Que iban a cambiar las políticas de Extensión ya era sabido, se auguraba desde la asunción de Roberto Markarian como nuevo rector. Pero el pasado viernes los docentes de Extensión se declararon en conflicto por la reiterada postergación en la recontratación de 35 cargos, sobre los que pesaba una propuesta del propio rector para que fueran recontratados por seis meses en lugar de un año, como es habitual. Pero el último martes, durante la sesión del Consejo Directivo Central (Cdc) de la Udelar, finalmente se resolvió recontratarlos. Ese día se consensuó que los cargos que venzan a partir del 31 de octubre de 2015 y hasta el 31 de marzo de 2016 serán estudiados caso a caso y con tiempo, por lo que los informes de actuación deberán ser entregados este octubre. Así, la recontratación se separó de otra discusión más de fondo: las líneas que guiarán el futuro de Extensión propuestas por el pro rector Hugo Rodríguez y que se encuentran sometidas a discusión en el Cdc, un documento sobre el que varios decanos opinaron que es demasiado general y que debería incluir consideraciones más concretas.

En ese marco, y horas antes de que se levantara el conflicto, Humberto Tommasino, ex pro rector de Extensión, declaró a Brecha que “detrás de todo esto hay un gran desmantelamiento. Esto tiene que ver con la propuesta de tener una Universidad diferente de la que había planteado (Rodrigo) Arocena durante estos ocho años, y particularmente lo que venía planteando Extensión”.
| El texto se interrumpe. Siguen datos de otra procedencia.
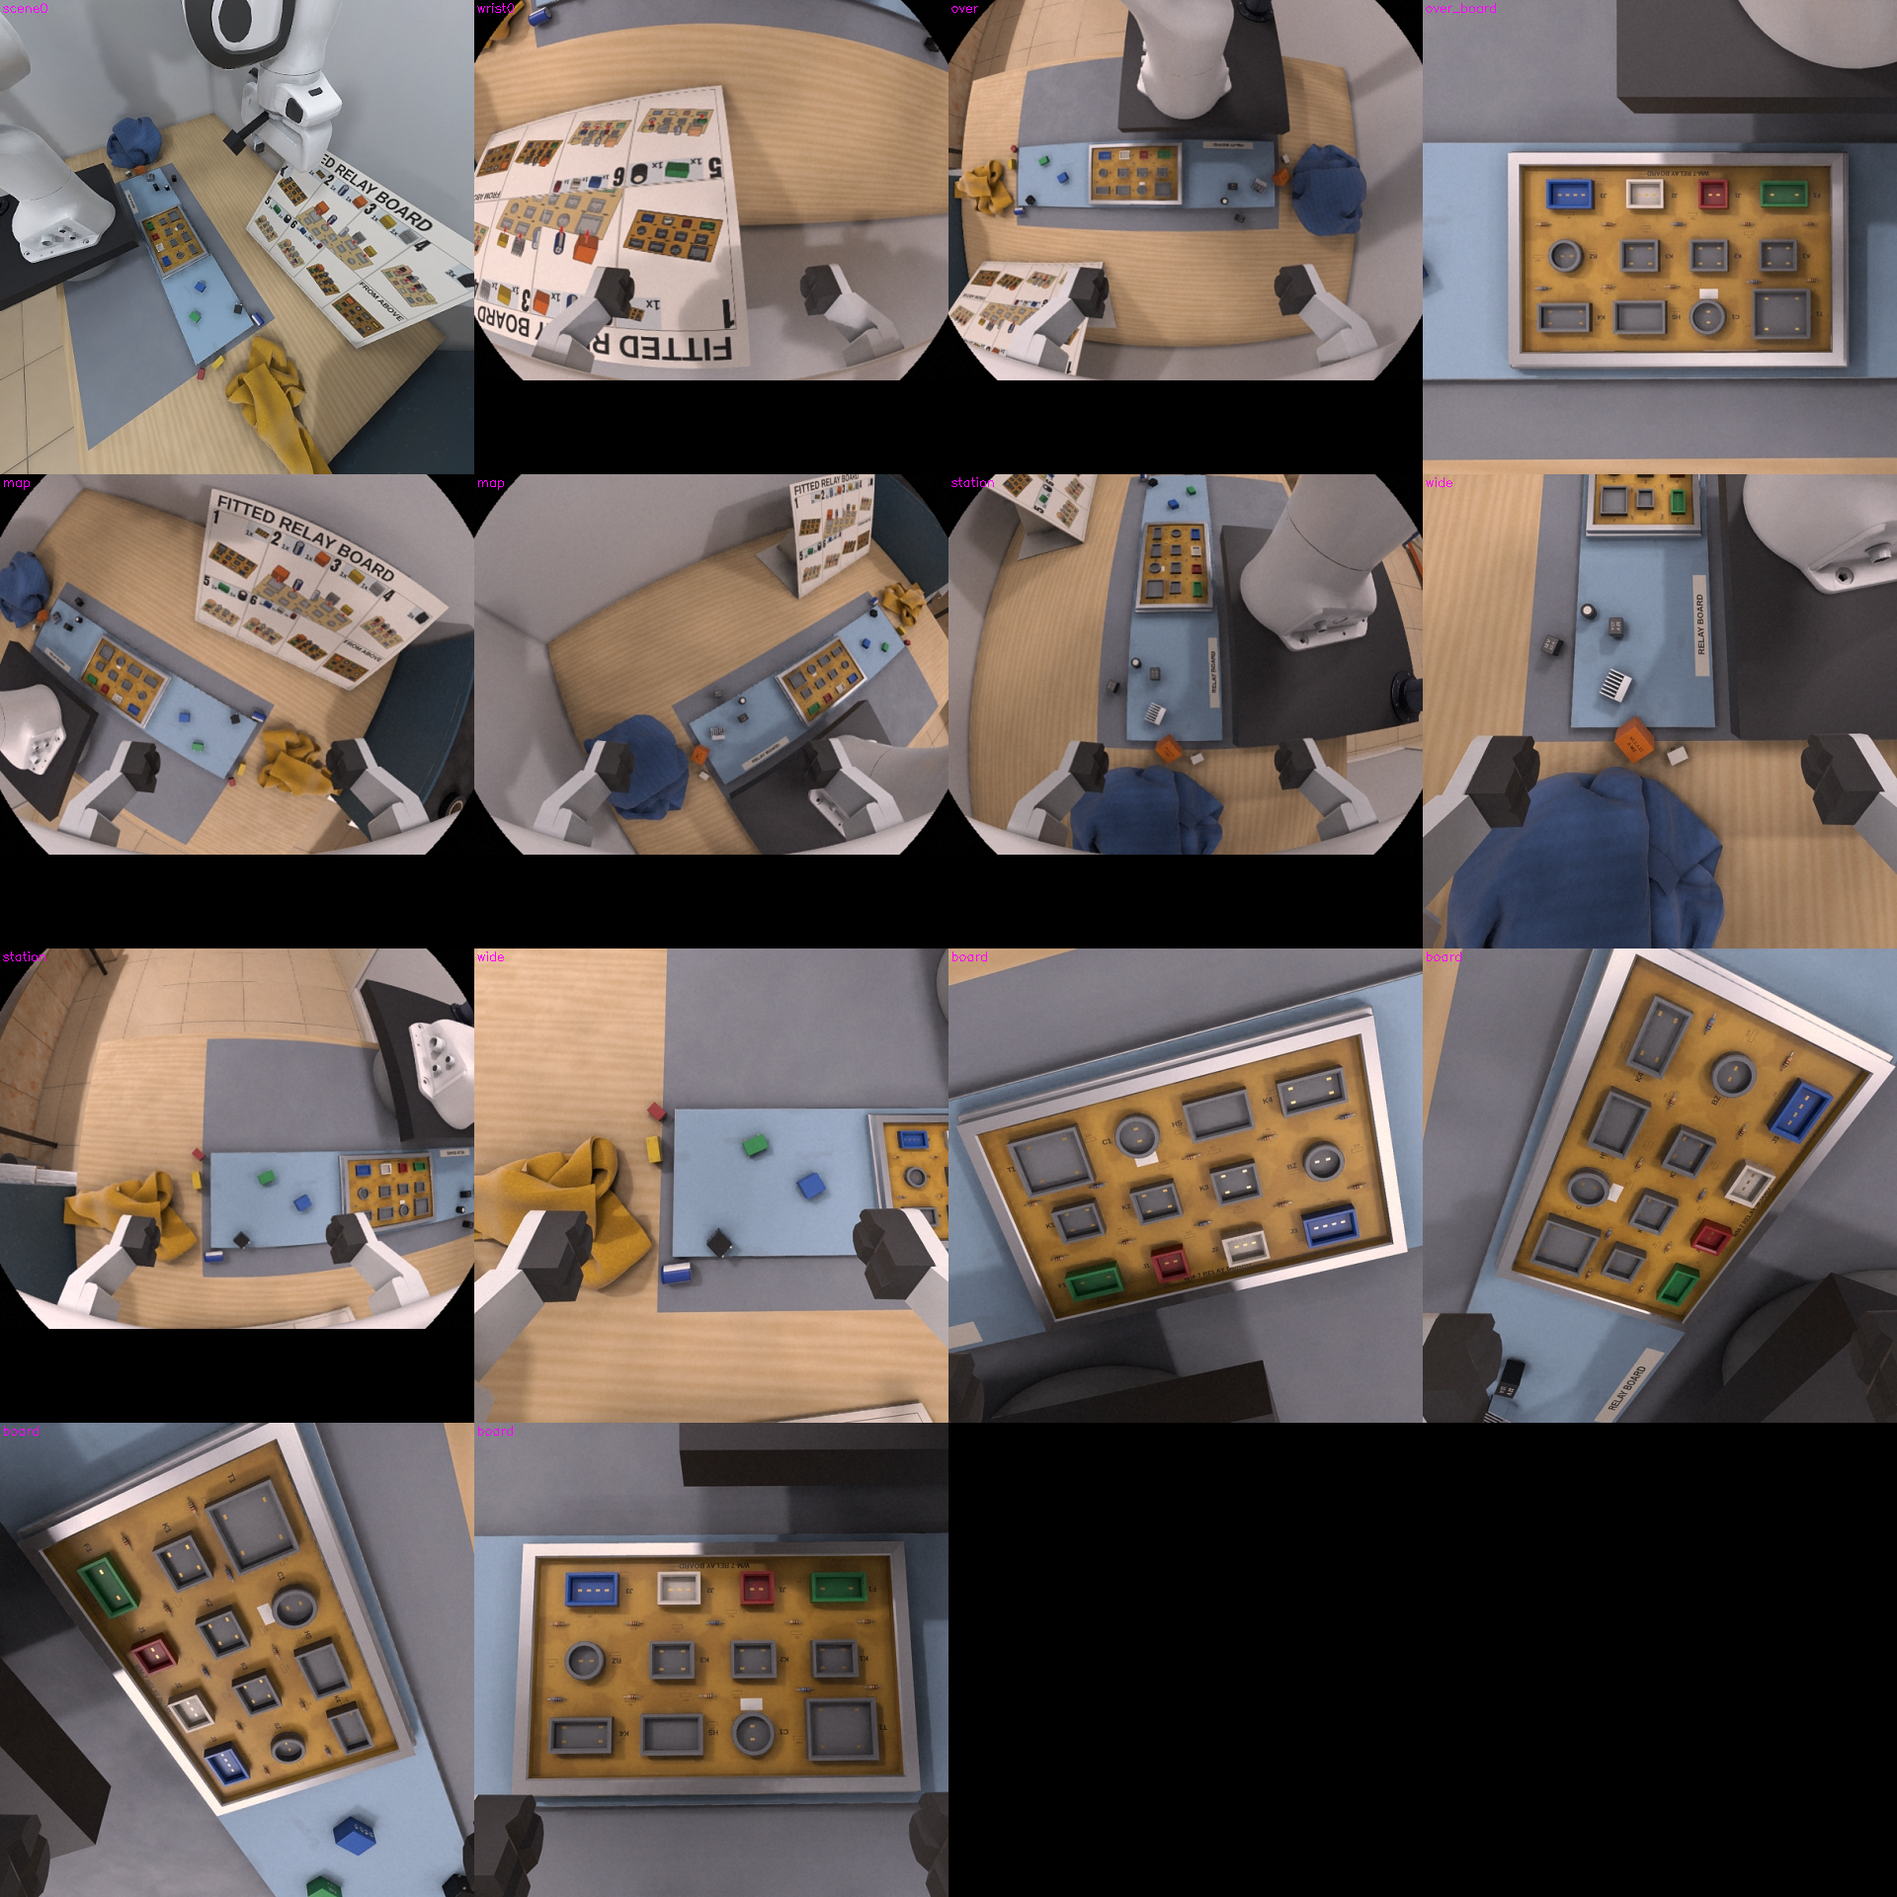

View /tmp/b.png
Según Tommasino, en la misma línea que lo planteado públicamente por los docentes de Extensión y durante el Cdc por el director de Bellas Artes, Samuel Stern, “hasta ahora no hay ideas concretas. Lo que se ha dicho es que hay que descentralizar, lo cual es una gran falacia. No se está hablando de los Espacios de Formación Integral que involucran a 8 mil estudiantes y a 600 docentes. La concepción markarianista no contempla que Apex y el Programa Interdisciplinario Metropolitano tienen mil estudiantes cada uno y hacen prácticas integrales. Y eso sucede en los servicios”. En su opinión, “lo que asusta” a todo un grupo de “docentes de cuño academicista” es que lo resuelto en la anterior gestión implica que “la extensión no tenga un espacio robado a los currículos sino integrado, y eso hace que haya que repensar la función docente”.

La idea de descentralización de la que hablan las nuevas autoridades significa “volver a la Universidad de 1955, cuando no había nada a nivel central y eran sólo facultades trabajando en forma de diáspora. Este crecimiento que hubo en los servicios, que es reconocido por muchos decanos, se ha dado gracias a una estructura central que lo ha propiciado”, sentenció Tommasino, otra vez en clara consonancia con los docentes de Extensión.

En este marco, aunque las recontrataciones calmaron las aguas, la preocupación persiste. Qué ocurrirá en octubre cuando se discutan nuevamente las recontrataciones y cuál será exactamente la propuesta de la actual gestión, sin duda dejan instalado un nuevo debate.